Une fois n’est pas coutume, il serait impératif d’écouter le disque de Lionel Martin et Sangoma Everett : Revisiting Afrique of Count Basie & Olivier Nelson. L’oreille se fait vivante d’un blues, de transes et de groove, du Japon à l’Afrique. Elle se nourrit des sons d’un saxophone accrocheur d’étincelles autant que de généreuses mélodies. Elle danse aux rythmes d’une batterie sous-tendus par sa place d’une justesse confondante au sein du duo. Il vous faudrait partir de là pour entendre Afrique de Count Basie & his orchestra? Alors, vous laisserez-vous surprendre ? Peut-être s’inaugurerait-il une nouvelle écoute pour deux albums dans un aller-retour. En a-t-il était de même pour les deux musiciens ?
“J’ai toujours aimé la spontanéité de Lionel, j’apprécie énormément son ouverture créative” dit le batteur américain Sangoma Everett. “Sangoma est un batteur légendaire, entendre parler de lui a excité ma curiosité et j’aime le jazz qui avance avec les rencontres. Mais que lui proposer ? Je n’étais pas mûr.” dit Lionel Martin. “Un jour, je découvre le disque de Count Basie Orchestra Afrique. Il se dessine alors des mélodies rythmiques à jouer en duo avec Sangoma.” Tout va alors très vite, “Sangoma accepte ma proposition, la nuit je relève le disque, chez lui le lendemain, je mets un morceau de scotch sur son petit clavier pour composer un bourdon. On avait le son du groupe : une basse continue et une conversation très libre entre lui et moi, une force commune sans intermédiaire ! On rejoue le disque texto avec une relecture totale.”
Lionel Martin apprendra plus tard que Sangoma a joué avec des musiciens de Count Basie : Jimmy Forrest (sax), Al Gray(trombone) , et Joe Newnan (trompette) : le swing. Mais ici c’est le groove du batteur qui s’adapte à l’énergie d’un duo dont l’actualité créatrice n’a rien à envier au monde musical de notre temps.
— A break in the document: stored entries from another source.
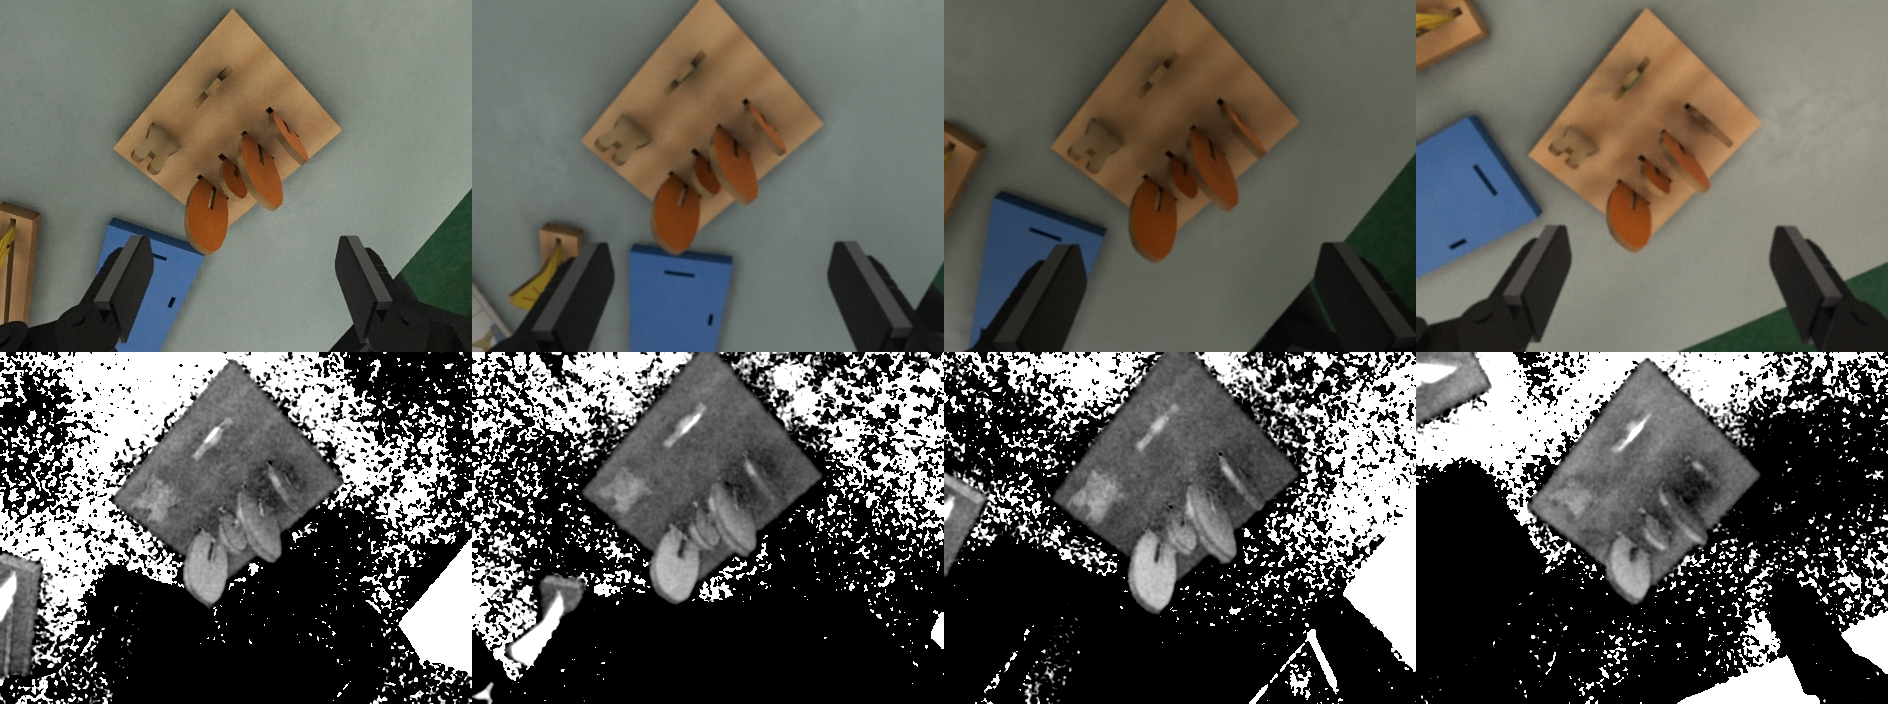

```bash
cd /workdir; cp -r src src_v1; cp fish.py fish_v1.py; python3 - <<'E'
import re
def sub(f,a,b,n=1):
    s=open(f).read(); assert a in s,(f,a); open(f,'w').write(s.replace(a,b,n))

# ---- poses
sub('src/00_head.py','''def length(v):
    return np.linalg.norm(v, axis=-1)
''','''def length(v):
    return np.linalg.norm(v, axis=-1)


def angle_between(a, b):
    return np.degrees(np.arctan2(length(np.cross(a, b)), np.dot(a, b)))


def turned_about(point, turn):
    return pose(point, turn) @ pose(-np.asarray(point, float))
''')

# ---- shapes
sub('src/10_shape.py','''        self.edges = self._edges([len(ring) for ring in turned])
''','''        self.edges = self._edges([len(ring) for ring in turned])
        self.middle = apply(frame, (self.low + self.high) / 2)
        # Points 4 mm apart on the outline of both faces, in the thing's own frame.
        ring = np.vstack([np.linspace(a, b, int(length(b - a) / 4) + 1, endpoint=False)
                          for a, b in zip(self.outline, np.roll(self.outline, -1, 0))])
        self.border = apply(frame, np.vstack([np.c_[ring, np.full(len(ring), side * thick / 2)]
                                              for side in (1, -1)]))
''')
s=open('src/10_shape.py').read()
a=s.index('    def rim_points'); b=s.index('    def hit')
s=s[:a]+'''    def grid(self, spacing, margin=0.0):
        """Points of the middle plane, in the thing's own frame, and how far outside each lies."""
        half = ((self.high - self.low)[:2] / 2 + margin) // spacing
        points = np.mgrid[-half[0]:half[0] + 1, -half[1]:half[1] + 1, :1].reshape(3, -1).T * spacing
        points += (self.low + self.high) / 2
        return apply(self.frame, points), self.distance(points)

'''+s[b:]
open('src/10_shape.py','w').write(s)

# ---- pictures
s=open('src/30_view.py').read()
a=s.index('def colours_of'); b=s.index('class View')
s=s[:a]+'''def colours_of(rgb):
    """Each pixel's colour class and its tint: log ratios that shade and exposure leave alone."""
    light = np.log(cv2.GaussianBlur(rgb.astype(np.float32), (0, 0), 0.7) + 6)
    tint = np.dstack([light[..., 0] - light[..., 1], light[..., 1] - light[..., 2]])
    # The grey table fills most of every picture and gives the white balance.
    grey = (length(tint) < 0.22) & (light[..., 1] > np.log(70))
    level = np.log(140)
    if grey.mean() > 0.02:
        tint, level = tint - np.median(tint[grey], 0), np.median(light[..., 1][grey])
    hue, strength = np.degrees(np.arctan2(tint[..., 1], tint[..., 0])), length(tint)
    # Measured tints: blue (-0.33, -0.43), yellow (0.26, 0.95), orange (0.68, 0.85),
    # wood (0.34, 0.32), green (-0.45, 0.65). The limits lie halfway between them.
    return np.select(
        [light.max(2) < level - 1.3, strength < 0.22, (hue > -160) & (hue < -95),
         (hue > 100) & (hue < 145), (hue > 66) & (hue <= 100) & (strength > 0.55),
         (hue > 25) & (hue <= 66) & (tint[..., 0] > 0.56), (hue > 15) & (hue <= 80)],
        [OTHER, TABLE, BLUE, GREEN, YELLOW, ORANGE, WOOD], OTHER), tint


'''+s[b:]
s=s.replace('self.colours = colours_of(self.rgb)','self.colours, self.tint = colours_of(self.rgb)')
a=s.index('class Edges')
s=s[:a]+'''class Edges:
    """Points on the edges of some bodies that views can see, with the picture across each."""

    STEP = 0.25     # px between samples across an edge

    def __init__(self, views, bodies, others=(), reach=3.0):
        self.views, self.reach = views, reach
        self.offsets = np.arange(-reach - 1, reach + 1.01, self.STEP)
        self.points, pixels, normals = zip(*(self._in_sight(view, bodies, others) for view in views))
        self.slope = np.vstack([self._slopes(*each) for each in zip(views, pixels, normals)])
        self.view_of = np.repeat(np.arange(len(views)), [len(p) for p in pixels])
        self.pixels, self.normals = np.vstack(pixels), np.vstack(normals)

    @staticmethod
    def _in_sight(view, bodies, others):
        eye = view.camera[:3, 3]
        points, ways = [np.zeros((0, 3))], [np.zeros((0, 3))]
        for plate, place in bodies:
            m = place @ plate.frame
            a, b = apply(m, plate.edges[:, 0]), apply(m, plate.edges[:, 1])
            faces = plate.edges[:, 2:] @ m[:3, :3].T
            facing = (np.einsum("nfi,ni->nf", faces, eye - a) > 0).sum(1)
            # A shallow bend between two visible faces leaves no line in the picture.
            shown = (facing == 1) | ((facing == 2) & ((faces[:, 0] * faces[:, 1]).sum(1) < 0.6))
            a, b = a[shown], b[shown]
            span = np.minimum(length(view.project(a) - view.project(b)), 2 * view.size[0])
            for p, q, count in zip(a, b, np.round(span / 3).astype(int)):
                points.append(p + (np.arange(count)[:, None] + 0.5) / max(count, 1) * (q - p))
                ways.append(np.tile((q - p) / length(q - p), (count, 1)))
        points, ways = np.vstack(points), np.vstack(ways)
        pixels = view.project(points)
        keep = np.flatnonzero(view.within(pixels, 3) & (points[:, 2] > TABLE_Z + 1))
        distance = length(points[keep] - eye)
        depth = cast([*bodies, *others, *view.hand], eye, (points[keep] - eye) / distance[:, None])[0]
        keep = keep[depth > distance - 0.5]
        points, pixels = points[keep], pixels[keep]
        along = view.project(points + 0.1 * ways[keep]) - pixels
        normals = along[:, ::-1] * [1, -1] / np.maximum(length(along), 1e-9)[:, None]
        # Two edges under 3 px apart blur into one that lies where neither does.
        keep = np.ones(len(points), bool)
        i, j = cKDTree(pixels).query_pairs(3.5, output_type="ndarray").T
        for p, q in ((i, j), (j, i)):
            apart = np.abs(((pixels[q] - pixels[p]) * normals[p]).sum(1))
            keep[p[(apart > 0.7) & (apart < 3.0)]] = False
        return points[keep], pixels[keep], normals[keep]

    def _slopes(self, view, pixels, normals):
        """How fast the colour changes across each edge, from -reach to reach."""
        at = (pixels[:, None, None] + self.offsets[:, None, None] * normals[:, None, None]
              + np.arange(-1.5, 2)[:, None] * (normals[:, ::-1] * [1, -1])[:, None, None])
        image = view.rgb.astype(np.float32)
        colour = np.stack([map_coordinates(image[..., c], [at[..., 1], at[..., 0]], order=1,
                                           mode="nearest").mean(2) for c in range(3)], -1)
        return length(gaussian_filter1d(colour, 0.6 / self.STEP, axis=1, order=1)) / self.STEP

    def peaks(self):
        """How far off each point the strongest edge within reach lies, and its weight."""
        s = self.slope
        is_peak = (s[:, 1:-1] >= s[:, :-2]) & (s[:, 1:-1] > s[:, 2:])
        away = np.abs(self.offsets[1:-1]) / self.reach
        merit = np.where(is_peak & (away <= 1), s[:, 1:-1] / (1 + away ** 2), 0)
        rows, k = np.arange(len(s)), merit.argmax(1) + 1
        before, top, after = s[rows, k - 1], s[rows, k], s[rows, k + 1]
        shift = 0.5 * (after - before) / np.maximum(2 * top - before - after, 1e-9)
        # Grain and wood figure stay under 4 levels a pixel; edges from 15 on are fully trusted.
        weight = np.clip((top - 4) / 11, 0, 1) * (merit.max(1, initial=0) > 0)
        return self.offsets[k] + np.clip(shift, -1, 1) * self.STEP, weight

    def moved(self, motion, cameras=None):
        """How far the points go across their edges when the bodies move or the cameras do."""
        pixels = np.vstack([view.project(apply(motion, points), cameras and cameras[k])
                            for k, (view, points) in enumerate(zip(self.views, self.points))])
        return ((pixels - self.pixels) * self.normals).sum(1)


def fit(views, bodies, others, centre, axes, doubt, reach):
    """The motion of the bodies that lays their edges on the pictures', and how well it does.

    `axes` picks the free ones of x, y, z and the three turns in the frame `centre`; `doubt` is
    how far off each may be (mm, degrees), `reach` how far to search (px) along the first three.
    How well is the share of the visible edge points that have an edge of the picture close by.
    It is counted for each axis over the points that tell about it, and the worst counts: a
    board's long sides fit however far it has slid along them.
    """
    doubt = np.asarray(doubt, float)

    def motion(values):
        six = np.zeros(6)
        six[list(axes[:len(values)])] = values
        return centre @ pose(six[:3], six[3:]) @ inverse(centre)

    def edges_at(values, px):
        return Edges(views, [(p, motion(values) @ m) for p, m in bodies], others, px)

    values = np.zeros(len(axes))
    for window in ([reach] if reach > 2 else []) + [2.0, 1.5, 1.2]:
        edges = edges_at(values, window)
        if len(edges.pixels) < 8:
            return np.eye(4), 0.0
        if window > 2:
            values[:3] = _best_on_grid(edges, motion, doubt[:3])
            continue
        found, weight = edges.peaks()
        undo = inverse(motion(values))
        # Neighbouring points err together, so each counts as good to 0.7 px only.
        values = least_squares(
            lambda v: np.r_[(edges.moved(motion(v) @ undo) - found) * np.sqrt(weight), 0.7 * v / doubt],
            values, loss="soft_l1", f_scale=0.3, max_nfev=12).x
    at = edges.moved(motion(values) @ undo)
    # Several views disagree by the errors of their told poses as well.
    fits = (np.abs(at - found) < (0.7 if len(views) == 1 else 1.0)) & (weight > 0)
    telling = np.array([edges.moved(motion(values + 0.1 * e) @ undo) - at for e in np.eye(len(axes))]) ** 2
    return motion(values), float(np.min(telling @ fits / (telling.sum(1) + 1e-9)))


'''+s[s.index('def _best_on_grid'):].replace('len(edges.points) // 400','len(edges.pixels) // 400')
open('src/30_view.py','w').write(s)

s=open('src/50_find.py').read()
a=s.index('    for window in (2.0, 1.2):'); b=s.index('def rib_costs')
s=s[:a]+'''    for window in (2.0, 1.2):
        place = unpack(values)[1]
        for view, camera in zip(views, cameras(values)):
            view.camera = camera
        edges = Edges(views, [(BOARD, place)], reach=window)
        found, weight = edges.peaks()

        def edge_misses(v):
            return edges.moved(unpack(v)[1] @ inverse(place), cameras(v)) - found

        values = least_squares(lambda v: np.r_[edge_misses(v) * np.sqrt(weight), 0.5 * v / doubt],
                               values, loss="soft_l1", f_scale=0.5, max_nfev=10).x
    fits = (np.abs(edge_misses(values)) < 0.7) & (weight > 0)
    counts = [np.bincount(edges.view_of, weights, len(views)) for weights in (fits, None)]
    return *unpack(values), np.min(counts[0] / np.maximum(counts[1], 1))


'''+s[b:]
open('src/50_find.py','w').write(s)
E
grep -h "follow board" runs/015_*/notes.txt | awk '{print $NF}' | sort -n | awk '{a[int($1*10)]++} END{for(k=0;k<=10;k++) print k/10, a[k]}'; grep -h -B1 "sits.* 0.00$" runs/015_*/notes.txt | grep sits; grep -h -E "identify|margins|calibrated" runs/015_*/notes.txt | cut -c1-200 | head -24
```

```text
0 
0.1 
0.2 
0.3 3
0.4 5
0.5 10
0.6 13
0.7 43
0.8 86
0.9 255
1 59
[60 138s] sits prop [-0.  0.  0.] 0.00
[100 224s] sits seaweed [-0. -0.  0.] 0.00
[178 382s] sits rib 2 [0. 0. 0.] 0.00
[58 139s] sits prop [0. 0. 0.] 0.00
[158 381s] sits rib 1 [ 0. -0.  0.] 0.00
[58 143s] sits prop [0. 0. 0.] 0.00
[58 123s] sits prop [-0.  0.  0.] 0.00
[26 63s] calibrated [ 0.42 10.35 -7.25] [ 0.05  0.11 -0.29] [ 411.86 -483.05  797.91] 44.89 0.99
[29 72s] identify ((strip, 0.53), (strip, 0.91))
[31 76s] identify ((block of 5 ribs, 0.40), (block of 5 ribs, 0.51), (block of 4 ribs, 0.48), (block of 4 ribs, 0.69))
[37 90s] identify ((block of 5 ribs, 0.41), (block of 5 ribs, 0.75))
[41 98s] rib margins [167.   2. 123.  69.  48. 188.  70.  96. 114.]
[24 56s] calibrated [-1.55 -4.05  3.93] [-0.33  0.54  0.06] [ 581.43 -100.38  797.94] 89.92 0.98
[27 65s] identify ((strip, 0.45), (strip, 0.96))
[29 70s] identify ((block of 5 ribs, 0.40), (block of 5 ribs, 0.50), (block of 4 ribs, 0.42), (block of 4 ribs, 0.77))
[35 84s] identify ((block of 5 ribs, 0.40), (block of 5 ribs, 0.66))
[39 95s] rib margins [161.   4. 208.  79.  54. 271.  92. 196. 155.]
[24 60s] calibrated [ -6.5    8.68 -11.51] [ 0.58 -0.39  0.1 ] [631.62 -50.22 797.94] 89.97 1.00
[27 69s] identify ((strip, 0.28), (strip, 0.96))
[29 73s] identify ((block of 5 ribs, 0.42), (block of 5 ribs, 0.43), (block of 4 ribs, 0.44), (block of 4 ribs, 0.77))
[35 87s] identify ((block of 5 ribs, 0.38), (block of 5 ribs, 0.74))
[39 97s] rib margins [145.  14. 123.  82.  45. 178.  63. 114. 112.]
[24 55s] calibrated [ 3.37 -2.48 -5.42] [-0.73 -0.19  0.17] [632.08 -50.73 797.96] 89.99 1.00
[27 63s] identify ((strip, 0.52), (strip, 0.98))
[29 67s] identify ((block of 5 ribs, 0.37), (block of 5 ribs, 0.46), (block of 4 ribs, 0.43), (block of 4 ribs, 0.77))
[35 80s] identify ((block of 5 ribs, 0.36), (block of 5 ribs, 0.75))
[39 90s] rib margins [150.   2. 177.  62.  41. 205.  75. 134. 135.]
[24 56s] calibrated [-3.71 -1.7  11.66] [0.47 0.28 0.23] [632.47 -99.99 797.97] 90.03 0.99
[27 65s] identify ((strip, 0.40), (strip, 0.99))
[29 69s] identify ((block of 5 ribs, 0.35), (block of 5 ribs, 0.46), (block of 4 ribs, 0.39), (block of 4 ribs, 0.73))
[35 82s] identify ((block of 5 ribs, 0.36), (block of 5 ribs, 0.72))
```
Dans l’entrée, chronique d’un soir, nuit des musées, le son s’expatrie comme les multiples lignes de fuite du Musée des Confluences. Un paysage de hall de gare où d’immenses voiles peintes font signe du street art et des pêcheurs à Madagascar. Depuis ses quatorze ans, Lionel Martin participe au street art musical. Le son de son saxophone ténor crée la rue où les passants s’arrêtent, se déplacent, baissent les yeux, froncent les sourcils ou sourient. Ce soir, le duo fait danser les enfants, des auditeurs repartent avec un coup de foudre et un disque… La foule refait jour à minuit, aux balcons des escaliers on applaudit les musiciens. Combien repartiront avec l’envie de les entendre ailleurs ? Avec l’envie de croiser une improvisation de Lionel Martin ? Il était 20h quant au premier étage du musée, au-dessus de l’eau, sur une dalle de verre, en face de l’entrée d’une exposition colorée de coléoptères, le saxophoniste ténor joue en mib pour un instrument en sib et … le vent souffle… “c’est celui qui passe entre les os de cette carcasse de baleine” nous dit le dessin d’Hugo Pratt accroché sous le squelette d’une baleine harponnée au plafond du musée ! Un musicien, un sax ténor, trois loops, un effet, des reverbs et notre imaginaire nous porte comme la musique nous vient aux oreilles. Lionel Martin soulève les rencontres comme la note se saisit d’une autre, comme des sons se lient à un rythme. Ce musicien déploie les voiles pour un street art musical au Musée des Confluences.